My life up to the start of E4 you could say was the quest for an understanding of that old world view, which you could also say really turned out to be a quest for Holiness, which is the source of wholeness (I was seeking healing from the inherent brokenness of modernity, the separation of body and soul, and of Man and God). Since the start of E4, my life and its quest toward God’s Holiness has turned in toward my own character development. Do not misunderstand me here, however, in referring to character development as "inward." That is the whole point of the Holiness which I have been seeking. Character is our appearance in the world playing a particular role, as a particular character. One of the Holy Ones of God or one of the Unholy Ones. When I refer to "character development" as "inward," first of all I am referring specifically to our reading of Dallas Willarard. Secondly, I am speaking under the less than common assumption that inward and outer are not spearate. God, in His timing, has revealed lust and anger in my soul, and began the healing work needed to reconcile me to past pains, going as far back as early childhood. He revealed these things to me through my outer actions, but this was to me exactly that - a revelation, a bringing into the light what was previously hidden within. All things that appear in the world are manifestations and revelations of some "inward" spirit; although properly speaking, the distinction between "inward" and "outward" breaks down. In Holiness there is one "whole" thing, and the "inward" and "outward" parts are just that, parts. Although even then, they are not necessarily separate parts in themselves, but only called out and named as two distinguished entities because we (the folks who do the naming) can see one of them (the outward one), while the other one is hidden from our view (the inward one).

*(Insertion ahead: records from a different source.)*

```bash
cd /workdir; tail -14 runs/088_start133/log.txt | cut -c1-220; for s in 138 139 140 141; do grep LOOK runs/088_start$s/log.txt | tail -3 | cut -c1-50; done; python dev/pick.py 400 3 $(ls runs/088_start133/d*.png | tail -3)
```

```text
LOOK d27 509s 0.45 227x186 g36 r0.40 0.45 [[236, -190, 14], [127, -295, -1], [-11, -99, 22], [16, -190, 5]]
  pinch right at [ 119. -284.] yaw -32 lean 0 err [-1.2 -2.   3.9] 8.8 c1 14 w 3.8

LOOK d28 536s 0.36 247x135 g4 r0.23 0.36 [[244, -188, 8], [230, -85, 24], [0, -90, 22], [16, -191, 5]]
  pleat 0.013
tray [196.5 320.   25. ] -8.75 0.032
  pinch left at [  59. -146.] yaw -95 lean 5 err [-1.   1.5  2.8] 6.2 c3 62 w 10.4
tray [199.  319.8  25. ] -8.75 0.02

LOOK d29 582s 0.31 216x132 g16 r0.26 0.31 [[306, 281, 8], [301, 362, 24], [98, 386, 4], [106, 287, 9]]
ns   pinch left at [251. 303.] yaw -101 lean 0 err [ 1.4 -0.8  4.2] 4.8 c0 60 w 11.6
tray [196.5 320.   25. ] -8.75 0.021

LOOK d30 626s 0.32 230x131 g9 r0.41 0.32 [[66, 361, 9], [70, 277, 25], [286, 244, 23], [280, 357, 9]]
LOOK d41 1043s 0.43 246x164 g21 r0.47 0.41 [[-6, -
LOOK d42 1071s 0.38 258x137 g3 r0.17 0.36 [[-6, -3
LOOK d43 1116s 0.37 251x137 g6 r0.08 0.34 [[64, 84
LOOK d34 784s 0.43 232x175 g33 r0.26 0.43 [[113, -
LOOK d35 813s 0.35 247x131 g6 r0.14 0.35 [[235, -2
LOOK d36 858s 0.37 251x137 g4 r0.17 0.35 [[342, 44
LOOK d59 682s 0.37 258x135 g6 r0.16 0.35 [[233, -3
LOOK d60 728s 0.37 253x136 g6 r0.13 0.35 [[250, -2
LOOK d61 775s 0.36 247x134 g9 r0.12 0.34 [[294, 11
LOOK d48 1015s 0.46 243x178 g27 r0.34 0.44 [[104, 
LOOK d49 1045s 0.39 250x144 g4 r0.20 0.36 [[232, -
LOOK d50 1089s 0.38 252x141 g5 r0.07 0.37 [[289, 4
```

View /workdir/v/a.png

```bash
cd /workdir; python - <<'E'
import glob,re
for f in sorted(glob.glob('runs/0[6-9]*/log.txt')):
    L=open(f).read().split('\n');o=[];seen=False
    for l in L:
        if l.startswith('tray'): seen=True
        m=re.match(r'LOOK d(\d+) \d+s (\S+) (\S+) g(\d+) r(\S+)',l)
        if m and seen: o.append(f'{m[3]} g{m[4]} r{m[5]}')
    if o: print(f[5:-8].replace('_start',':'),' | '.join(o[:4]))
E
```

For me, our reading of Mathew, Chapter 6 pretty much ties it all together – the readings of Marvin Wilson and N.T. Wright, and the development of my own soul. To me, that particular chapter centers on establishing the proper relationship between inside and out, body and soul, inner character and outward action. Don’t be a hypocrite, praying on street corners and doing acts of charity in public for all to see (Don’t be a Jacob, a deceiver), but pray and do your acts of kindness before your Father in heaven, who is your only real Father (be the Is-real you are called to be). “Our Father in heaven, hallowed be thy name.” Don’t put your heart into false treasures, but into the only real one. Have a pure eye, so that the Spirit may shine through you, and through to you (don’t fix your eyes on the unholy half-truth of this world only, viewed by modern science as separate from the world of spirit). Don’t strive like the wind to be beautiful among men, but let God be beautiful through you (flowers don’t work to make their clothing). And don’t worry about the necessities of this world. The God who’s breath is the reason for it’s existence has it taken care of. The Lamb has overcome.

In coming to the face of God, Grace and perfection shine onto your face. In acting in the world, with your faith placed in God (and not the world), that light shines through (to the world), giving all things their true value (not just making us healthy emotionally so we don’t have to brag to our friends, but also bringing value to things, and making us properly valuable to be able to make a living) and their true place (the proper orientation between the inner world of spirit and the outer world of visible manifestations). All in all, this is another way of saying that, when God is the center of the world (and our center also of course), things then play their proper roles in the world, have their proper character. Numbers aren’t merely quantitative, but deeply symbolic of God’s presence and working. Emotions aren’t just thoughts that determine our actions, but are deeply indicative of spiritual forces calling forth from within.

Christ himself, God in the flesh, is the ultimate example of this connection between Spiritual and material, inner and outer, both in his simple appearance in the world, symbolically the “bread of life," and in his actions that demonstrate God’s loving “character.”